Tenth Problem - Polynomials of More than One Variable: NOT Decidable

• It's been proved that there is NO limit to the roots when there are more one variable in an polynomial


• Problem: language D = {p | p is a string that represents a polynomial with an integral root}
• D is recognizable, but not decidable


• Machine M recognizes D:
1. Input is a polynomial p over variables x, y, ...
2. Evaluate p with x, y, ... set successively to all combinations of 0, 1, -1, 2, -2, ...
3. If p evaluates to 0 for any combination, accept



• For polynomials over several variables, it is proven that no limit exists
• if p has integral roots, the algorithm will find them
• but if p has no integral roots, the algorithm runs forever
• Thus M is a recognizer but not a decider

Hilbert's Second Problem

• Hilbert's second problem:
• Given a set of formal system and a mathematical statement give an algorithm to determine if a statement is true or false in the system.


• No such algorithm (ie decider) can exist: proved in 1936, independently, by Alonzo Church and Alan Turing


• The negative result for the Tenth problem also implies the negative result for the Second problem

Definitions of Algorithms

• Solving Second and Tenth Problems required a formal definition of an algorithm


• Let's look at informal and formal definitions

Algorithm - Informal Definition

• Informal definition:
• Finite number number of steps
• Each step doable
• Eventually halts
• Could in theory be done with pencil and paper
• If you have enough of each and enough time


• Informal definition long accepted (eg Euclid's algorithm for greatest common factor)


• But, informal definition not good enough for analysis of what algorithms are possible

Formal Definitions of Algorithm

• Alonzo Church invented λ calculus (defining computation with mathematical functions)

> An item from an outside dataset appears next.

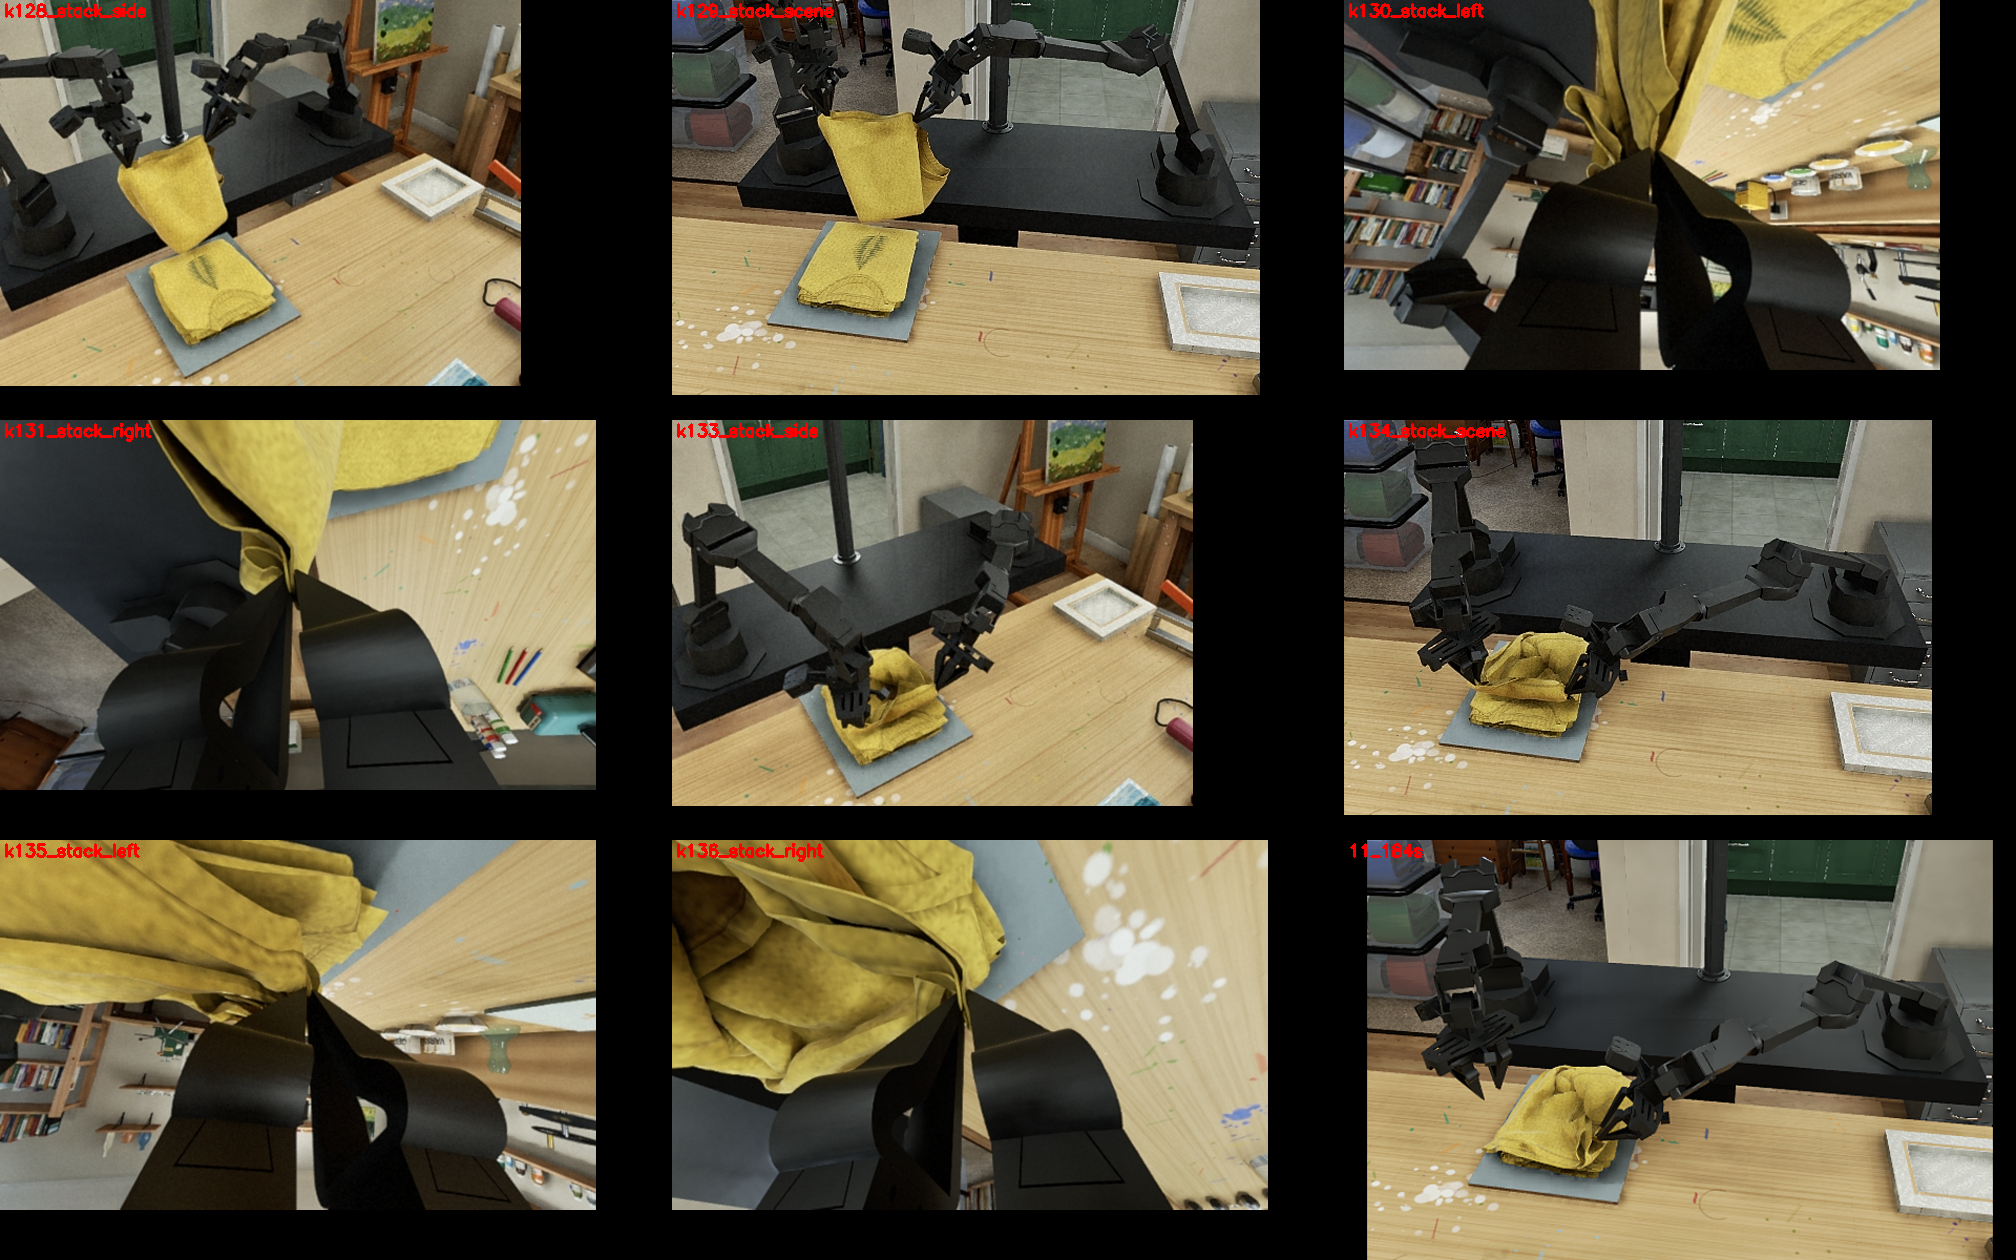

• Turing invented Turing Machines


• Equivalent definitions:
• λ calculus and Turing Machines have been proved equivalent
• Anything calculated by one can be calculated by the other
• Other equivalent definitions have been developed (eg Post Correspendence Problems)

Church-Turing Thesis

• Church-Turing thesis: Informal notion of algorithm is the same as (any of) the formal definition(s)
• Result: Anything that can be computed (in the informal sense) can be computed with a Turing Machine (or with the λ calculus, or with ...)


• This is a Thesis:
• Could it be proved?
• Could it be disproved (ie shown to be false)?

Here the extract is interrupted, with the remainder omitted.